Did you use RAID on your HD's? How much RAM did you have? What types of CPU's and how many? Were you updating documents often or writing new ones? Did you have compound indexes built properly? What was your latency requirements? Was MongoDB able to saturate your resources? Did you read off of secondaries at all? Did you shard your DB and if so what was your shard key? Was it random? Could you use it for reads too? How much of your data set did you need to possibly use at any given time?

If you had to "upgrade to SSD's" at 100GB you either had amazingly poor provisions, were doing most everything wrong or both. Messages like yours indicate to me a poor user - not a poor database.

Our config was pretty standard for a few years ago (~2011-2013). RAID10 7200RPM disks, I believe they were Sandybridge, 32gb RAM. We did a decent number of updates/s.

10gen couldn't find fault with our setup other than our need to do updates. Which is weird, updating a database? Inconceivable. Anwyays, spinning disks apparently couldn't deal with the seeking. Our lock percentage was incredibly high, which makes sense given our "high" write load. It was during this evaluation that we found many of their "critical statistics" were non-deterministic (like the padding factor, rerun and you get all values 0.0-2.0. Probably fixed by now).

We had 1 index: primary. We did no other lookups. MongoDB managed to saturate only the IO subsystem. We did read from secondaries, but that didn't help overly much given that the write percent was high on them too.

On their recommendation we upgraded to SSDs. That dropped our lock percentages and it stayed low. We never made it to sharding because we simply stopped caring about MongoDB. I inherited it and was responsible for it, but ultimately decided to get rid of it in favor of Cassandra.

It's not a "poor user" when you follow their best practices of the time and have a poor experience. It (is|was) a poor database. The storage engine was braindead, their acquisition of WiredTiger admits that. It's at least improving, ever so slowly.

Fair enough and you're right, the storage system is awful. Switching to Wiredtiger was smart by them and something like that should have been done far in advance.

The problem with updates in MonogDB is that they are inline and flushed to the filesystem that way. So if you have documents which are growing then the old ones have to be 0'd out and a new one written, which results in a ton of wasted space and an unbelievable amount of thrashing. As you saw, ridiculous amounts of IO time and even with SSD's you get pretty bad SSD wear on your disks.
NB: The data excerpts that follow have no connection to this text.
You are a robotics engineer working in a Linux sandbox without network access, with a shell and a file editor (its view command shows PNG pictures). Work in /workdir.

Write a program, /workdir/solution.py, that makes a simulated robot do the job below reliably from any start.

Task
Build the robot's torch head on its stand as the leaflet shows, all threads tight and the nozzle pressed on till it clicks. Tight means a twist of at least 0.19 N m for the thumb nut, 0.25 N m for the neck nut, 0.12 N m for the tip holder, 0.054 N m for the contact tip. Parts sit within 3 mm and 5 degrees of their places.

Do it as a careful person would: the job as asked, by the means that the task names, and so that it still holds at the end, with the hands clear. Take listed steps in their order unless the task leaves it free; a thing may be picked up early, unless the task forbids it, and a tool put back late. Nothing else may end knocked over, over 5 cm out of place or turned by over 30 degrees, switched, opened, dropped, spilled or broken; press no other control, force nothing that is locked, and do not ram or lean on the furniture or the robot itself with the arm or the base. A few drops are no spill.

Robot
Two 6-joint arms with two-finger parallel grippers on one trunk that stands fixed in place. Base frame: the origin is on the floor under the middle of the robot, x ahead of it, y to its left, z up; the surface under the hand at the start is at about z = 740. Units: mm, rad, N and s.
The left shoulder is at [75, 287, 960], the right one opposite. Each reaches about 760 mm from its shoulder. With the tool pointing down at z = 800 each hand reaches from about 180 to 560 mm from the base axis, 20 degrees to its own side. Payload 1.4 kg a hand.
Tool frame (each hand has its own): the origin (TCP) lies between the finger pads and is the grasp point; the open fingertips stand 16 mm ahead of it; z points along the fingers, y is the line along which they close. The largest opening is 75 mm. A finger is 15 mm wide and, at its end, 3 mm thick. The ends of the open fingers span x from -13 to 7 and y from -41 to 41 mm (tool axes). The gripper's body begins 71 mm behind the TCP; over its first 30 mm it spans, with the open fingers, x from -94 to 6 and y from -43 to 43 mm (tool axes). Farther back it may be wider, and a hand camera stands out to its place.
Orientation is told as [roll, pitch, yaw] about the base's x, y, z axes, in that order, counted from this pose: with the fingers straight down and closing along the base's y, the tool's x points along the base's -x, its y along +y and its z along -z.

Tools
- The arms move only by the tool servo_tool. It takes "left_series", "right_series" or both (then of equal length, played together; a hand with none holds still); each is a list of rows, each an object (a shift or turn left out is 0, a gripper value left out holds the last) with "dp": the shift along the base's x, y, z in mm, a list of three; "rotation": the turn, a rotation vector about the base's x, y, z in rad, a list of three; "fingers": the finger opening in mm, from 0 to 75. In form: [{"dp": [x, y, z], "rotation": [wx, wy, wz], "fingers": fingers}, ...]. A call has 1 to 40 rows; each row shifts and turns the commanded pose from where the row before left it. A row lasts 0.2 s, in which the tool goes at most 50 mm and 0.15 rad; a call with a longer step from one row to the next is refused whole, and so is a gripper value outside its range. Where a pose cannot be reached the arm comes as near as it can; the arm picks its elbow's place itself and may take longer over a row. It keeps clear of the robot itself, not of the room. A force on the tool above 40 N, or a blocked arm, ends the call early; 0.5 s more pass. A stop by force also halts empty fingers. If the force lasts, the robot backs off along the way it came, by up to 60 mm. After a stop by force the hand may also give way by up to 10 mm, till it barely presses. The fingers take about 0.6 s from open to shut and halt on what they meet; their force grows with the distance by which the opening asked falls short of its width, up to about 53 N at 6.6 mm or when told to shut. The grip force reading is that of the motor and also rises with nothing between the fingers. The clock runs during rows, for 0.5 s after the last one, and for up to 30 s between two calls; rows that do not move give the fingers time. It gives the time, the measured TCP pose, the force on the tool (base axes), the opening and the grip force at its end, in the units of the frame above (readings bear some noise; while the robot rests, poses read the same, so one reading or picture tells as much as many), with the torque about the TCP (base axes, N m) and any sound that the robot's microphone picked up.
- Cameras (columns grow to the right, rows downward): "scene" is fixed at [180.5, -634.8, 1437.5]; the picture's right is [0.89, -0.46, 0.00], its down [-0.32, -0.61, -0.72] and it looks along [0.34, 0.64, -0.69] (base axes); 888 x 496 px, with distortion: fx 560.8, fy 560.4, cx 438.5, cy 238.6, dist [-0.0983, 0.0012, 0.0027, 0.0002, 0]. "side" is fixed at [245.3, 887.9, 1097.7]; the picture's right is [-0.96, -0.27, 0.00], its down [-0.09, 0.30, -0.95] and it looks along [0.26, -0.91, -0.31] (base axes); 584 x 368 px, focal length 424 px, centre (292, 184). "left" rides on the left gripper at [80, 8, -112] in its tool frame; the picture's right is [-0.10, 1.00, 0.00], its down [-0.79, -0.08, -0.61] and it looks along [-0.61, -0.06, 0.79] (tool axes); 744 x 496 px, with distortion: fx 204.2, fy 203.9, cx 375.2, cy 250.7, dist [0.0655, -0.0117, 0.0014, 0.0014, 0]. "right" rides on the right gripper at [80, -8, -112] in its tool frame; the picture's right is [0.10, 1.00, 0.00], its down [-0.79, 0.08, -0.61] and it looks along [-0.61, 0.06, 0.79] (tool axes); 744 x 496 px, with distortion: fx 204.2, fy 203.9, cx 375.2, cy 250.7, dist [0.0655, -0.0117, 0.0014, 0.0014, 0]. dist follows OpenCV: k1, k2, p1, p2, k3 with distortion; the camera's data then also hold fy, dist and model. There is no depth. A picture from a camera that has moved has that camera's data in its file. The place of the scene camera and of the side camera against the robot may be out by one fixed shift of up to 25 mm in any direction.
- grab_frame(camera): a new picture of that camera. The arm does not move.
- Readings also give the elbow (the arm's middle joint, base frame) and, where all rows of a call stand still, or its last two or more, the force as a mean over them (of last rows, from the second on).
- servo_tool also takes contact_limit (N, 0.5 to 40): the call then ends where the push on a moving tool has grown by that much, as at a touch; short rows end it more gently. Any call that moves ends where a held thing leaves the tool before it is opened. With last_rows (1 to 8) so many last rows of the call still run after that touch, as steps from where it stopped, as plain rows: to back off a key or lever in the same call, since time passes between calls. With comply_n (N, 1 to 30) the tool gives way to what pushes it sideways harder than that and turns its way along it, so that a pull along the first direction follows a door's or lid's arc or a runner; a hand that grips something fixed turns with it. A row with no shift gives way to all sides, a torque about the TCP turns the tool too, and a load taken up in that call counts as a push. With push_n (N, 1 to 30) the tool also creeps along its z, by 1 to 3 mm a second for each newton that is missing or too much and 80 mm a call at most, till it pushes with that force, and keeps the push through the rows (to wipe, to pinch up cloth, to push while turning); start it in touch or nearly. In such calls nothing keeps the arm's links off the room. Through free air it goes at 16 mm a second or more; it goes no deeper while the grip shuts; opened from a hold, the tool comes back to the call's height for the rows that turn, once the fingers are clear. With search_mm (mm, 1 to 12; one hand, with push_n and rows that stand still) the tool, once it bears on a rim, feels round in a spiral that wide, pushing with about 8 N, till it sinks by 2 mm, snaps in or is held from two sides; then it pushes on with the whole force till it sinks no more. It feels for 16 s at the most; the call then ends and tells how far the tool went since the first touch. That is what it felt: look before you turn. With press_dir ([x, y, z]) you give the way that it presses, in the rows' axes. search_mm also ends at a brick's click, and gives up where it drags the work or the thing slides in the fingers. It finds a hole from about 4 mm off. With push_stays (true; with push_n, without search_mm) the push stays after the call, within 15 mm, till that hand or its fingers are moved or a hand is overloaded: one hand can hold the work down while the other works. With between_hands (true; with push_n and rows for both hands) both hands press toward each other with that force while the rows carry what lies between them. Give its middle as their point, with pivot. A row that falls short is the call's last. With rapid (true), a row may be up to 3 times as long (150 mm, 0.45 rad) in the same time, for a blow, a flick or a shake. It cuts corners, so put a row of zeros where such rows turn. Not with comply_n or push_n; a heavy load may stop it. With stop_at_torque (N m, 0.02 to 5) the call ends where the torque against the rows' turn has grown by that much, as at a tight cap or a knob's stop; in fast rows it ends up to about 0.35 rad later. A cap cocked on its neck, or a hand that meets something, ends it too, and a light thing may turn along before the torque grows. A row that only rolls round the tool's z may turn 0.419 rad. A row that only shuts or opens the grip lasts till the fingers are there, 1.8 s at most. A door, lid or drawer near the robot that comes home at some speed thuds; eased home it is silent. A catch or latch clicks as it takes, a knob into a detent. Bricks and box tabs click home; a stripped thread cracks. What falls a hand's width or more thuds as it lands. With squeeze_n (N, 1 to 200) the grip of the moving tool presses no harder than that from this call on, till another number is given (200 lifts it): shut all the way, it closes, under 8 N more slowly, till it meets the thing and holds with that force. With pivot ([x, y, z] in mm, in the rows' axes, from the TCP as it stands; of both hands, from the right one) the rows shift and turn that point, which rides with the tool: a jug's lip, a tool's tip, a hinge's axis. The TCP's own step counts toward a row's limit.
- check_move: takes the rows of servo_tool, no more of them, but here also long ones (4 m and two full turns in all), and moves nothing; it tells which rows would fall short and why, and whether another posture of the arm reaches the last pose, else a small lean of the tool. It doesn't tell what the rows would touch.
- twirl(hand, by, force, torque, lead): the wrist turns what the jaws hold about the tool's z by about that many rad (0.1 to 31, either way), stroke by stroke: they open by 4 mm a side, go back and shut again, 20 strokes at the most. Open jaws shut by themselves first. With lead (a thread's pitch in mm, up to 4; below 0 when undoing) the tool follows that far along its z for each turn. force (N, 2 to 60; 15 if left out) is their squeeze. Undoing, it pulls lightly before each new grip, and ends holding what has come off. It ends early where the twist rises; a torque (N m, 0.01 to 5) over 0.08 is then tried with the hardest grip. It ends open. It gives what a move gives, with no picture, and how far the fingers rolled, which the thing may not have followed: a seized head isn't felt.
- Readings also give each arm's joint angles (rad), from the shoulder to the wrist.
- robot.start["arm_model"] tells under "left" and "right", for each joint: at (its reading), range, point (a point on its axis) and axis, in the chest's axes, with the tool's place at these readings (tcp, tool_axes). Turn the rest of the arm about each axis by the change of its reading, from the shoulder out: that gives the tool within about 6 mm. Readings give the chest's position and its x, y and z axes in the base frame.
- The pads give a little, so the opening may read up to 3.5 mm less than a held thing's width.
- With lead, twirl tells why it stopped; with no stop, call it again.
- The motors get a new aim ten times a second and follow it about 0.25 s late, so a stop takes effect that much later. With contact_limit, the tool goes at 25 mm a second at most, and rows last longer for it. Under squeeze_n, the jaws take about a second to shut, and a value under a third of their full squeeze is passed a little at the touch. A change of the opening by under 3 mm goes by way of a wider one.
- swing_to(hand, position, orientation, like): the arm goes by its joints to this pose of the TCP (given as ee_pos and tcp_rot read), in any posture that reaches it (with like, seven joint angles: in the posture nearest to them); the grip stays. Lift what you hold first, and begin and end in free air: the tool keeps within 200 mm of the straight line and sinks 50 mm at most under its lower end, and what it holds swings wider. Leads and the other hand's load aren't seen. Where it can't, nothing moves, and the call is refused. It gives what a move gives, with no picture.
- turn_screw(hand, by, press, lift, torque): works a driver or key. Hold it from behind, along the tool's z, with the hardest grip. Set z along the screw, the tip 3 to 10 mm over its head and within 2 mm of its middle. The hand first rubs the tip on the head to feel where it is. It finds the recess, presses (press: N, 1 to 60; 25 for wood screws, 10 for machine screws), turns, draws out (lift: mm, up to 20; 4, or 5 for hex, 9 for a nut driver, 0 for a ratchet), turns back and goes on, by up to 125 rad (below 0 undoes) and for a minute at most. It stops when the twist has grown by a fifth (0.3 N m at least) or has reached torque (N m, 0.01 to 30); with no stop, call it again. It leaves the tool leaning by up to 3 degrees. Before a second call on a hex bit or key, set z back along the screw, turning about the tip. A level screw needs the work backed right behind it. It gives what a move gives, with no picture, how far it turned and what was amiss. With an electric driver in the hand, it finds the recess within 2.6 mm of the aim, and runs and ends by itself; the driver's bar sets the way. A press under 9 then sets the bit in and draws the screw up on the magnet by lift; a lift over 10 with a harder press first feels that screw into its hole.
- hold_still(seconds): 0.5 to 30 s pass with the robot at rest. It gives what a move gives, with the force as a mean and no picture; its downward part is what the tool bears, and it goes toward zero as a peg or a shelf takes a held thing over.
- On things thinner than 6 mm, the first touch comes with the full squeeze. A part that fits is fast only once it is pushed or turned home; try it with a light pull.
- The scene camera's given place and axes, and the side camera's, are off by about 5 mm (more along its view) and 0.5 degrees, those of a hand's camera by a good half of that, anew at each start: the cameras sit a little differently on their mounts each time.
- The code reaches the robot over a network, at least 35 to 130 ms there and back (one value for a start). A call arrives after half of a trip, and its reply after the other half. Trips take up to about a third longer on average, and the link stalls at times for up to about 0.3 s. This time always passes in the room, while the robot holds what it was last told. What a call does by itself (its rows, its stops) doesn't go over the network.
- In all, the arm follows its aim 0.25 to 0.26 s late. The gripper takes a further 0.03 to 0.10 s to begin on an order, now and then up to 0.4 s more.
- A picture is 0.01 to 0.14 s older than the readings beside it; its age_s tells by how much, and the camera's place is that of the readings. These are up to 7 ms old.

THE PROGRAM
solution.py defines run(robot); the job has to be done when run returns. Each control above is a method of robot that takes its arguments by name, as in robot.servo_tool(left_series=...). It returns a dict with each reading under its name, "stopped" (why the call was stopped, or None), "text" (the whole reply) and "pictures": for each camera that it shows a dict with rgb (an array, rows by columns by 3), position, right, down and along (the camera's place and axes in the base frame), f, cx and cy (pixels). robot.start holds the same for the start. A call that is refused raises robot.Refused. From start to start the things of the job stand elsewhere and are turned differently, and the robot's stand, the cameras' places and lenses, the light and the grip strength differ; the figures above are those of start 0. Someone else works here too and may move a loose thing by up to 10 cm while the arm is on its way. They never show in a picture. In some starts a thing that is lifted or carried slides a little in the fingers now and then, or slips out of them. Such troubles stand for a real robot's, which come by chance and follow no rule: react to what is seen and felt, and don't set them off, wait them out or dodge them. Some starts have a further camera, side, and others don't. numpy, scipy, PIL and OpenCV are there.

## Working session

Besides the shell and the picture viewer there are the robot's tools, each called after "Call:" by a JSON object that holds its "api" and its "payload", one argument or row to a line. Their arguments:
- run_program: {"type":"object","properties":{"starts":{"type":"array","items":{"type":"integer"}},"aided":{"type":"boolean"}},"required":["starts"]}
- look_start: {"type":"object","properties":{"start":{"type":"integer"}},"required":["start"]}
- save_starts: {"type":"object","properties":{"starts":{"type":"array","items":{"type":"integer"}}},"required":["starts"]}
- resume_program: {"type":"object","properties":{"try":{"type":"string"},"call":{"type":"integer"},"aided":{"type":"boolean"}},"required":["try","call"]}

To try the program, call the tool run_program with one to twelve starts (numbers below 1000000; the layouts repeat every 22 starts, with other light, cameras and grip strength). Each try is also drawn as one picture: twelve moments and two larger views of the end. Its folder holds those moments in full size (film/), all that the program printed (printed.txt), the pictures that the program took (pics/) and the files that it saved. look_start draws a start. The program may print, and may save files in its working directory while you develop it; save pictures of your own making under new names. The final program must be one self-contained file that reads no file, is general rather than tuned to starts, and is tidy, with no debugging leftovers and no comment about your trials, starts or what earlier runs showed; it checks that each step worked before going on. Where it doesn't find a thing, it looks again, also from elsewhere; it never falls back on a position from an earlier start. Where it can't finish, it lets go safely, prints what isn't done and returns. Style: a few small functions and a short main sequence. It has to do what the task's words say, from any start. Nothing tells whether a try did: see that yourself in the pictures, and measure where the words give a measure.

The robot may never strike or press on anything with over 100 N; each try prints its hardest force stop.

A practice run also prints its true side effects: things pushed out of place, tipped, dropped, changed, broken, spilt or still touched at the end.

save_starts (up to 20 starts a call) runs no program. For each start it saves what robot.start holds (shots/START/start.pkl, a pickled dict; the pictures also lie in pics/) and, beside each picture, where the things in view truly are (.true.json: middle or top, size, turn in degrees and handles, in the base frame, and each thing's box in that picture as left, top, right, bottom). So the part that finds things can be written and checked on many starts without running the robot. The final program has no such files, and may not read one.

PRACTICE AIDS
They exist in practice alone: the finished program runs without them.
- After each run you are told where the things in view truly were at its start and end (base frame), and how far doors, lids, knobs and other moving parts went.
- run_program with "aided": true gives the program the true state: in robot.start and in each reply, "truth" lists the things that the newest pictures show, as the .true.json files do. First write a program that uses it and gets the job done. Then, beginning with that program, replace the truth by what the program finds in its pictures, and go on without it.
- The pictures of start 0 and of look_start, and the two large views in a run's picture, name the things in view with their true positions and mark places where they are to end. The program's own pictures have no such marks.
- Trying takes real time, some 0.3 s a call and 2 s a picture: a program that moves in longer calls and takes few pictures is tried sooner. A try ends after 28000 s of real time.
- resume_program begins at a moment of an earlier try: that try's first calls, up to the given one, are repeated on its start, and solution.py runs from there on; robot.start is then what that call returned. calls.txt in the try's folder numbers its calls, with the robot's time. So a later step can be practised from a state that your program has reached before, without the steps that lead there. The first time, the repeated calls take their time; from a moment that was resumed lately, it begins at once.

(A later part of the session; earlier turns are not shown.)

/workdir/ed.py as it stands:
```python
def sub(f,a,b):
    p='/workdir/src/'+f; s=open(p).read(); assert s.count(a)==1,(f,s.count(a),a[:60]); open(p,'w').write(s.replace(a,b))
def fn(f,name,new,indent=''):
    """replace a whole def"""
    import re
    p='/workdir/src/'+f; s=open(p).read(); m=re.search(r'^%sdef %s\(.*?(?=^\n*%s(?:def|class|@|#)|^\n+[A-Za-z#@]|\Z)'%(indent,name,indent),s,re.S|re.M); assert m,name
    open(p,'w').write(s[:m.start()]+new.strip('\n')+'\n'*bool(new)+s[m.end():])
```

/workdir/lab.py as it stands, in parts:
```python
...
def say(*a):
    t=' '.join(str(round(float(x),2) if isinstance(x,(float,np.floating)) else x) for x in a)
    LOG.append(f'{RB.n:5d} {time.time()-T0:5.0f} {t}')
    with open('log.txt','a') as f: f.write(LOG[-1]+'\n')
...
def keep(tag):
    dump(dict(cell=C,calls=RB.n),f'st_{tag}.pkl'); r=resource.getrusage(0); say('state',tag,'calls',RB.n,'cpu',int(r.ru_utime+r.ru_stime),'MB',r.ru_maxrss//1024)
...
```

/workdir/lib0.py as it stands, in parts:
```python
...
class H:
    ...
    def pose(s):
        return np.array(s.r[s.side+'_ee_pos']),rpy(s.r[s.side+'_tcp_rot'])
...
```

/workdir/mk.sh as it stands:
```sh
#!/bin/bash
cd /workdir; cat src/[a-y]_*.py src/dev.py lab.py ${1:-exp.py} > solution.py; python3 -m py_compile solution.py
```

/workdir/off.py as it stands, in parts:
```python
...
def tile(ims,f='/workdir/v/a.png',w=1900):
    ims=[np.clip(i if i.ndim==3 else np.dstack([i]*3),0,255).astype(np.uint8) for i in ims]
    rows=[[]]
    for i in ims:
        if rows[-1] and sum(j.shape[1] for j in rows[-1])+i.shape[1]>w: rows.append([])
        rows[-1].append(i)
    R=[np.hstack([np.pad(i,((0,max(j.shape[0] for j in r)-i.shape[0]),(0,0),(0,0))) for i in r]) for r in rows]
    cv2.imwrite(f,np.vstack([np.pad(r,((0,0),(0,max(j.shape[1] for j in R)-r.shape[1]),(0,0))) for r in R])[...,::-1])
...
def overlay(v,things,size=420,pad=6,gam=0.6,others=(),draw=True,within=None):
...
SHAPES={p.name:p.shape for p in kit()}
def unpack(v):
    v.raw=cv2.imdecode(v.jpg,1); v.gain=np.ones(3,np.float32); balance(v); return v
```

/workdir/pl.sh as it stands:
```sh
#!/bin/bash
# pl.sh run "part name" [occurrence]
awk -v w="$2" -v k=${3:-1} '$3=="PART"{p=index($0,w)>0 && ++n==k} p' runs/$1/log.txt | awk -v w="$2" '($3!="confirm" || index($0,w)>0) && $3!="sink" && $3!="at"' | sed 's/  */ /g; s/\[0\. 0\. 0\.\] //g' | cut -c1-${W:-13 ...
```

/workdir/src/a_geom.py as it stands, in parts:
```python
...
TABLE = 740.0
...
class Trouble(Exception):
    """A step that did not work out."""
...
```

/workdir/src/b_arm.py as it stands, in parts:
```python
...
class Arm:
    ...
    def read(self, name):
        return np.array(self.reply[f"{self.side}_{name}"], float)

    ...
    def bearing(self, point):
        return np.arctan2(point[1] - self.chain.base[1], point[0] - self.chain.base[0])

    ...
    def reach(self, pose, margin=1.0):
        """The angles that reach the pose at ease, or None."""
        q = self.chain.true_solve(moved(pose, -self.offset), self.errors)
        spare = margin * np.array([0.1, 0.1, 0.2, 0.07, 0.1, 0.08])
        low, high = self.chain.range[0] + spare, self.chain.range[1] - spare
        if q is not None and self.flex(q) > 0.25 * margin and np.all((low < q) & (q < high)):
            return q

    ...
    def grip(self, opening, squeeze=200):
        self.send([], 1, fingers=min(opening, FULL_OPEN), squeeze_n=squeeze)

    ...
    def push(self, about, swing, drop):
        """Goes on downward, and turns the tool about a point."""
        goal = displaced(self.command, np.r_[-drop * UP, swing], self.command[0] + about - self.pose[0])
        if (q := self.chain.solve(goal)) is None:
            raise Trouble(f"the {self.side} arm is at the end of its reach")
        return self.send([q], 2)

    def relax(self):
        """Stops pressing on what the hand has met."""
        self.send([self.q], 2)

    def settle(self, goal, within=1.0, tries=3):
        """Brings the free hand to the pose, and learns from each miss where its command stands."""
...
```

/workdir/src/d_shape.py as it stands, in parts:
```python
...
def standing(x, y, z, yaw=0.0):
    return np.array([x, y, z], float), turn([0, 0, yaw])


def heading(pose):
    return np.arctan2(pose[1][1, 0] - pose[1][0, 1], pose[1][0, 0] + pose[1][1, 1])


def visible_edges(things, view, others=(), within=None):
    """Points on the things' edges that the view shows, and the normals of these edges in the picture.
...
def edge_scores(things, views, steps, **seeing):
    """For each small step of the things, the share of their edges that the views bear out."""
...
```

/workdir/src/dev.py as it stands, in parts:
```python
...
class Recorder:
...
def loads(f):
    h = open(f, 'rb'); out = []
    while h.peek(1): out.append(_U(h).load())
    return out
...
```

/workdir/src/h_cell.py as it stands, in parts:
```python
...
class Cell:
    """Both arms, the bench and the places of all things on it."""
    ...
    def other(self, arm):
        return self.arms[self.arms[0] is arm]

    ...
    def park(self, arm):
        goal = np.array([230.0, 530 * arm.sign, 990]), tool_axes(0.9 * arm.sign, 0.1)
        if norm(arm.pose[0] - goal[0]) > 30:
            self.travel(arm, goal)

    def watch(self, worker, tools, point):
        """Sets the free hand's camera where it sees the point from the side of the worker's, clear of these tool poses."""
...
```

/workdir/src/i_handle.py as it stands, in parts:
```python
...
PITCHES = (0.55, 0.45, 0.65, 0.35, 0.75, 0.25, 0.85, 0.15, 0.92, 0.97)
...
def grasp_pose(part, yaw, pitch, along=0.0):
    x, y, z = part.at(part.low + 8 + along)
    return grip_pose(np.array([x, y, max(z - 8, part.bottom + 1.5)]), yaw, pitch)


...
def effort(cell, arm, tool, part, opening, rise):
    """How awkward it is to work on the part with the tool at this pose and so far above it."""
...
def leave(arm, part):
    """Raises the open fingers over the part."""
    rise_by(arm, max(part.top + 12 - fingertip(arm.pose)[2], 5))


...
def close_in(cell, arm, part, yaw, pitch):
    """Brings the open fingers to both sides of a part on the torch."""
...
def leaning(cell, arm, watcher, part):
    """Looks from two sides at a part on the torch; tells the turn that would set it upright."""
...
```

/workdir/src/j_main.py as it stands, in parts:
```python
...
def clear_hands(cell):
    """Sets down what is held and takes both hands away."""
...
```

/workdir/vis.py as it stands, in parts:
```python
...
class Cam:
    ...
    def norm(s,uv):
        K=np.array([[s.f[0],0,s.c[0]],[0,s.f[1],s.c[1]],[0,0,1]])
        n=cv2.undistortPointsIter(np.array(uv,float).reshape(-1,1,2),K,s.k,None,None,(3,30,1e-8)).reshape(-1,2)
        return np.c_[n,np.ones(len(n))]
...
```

There's ways around this by pre-padding documents or using buckets if you are pushing into arrays but I can see why you didn't bother. Also, the write lock back then was system level - yikes.

Around 2011 MonogDB was incredibly awful. I will say it has improved manifold since then.

I had ~3TB and it was all on hard disks (although we had quite a bit of RAM). Ultimately I switched to TokuMX which substantially reduced my disk foot print, but I was a very happy MongoDB user.

My use cases may have helped (they were very appropriate for MongoDB, but I suppose I would have chosen something else if they weren't).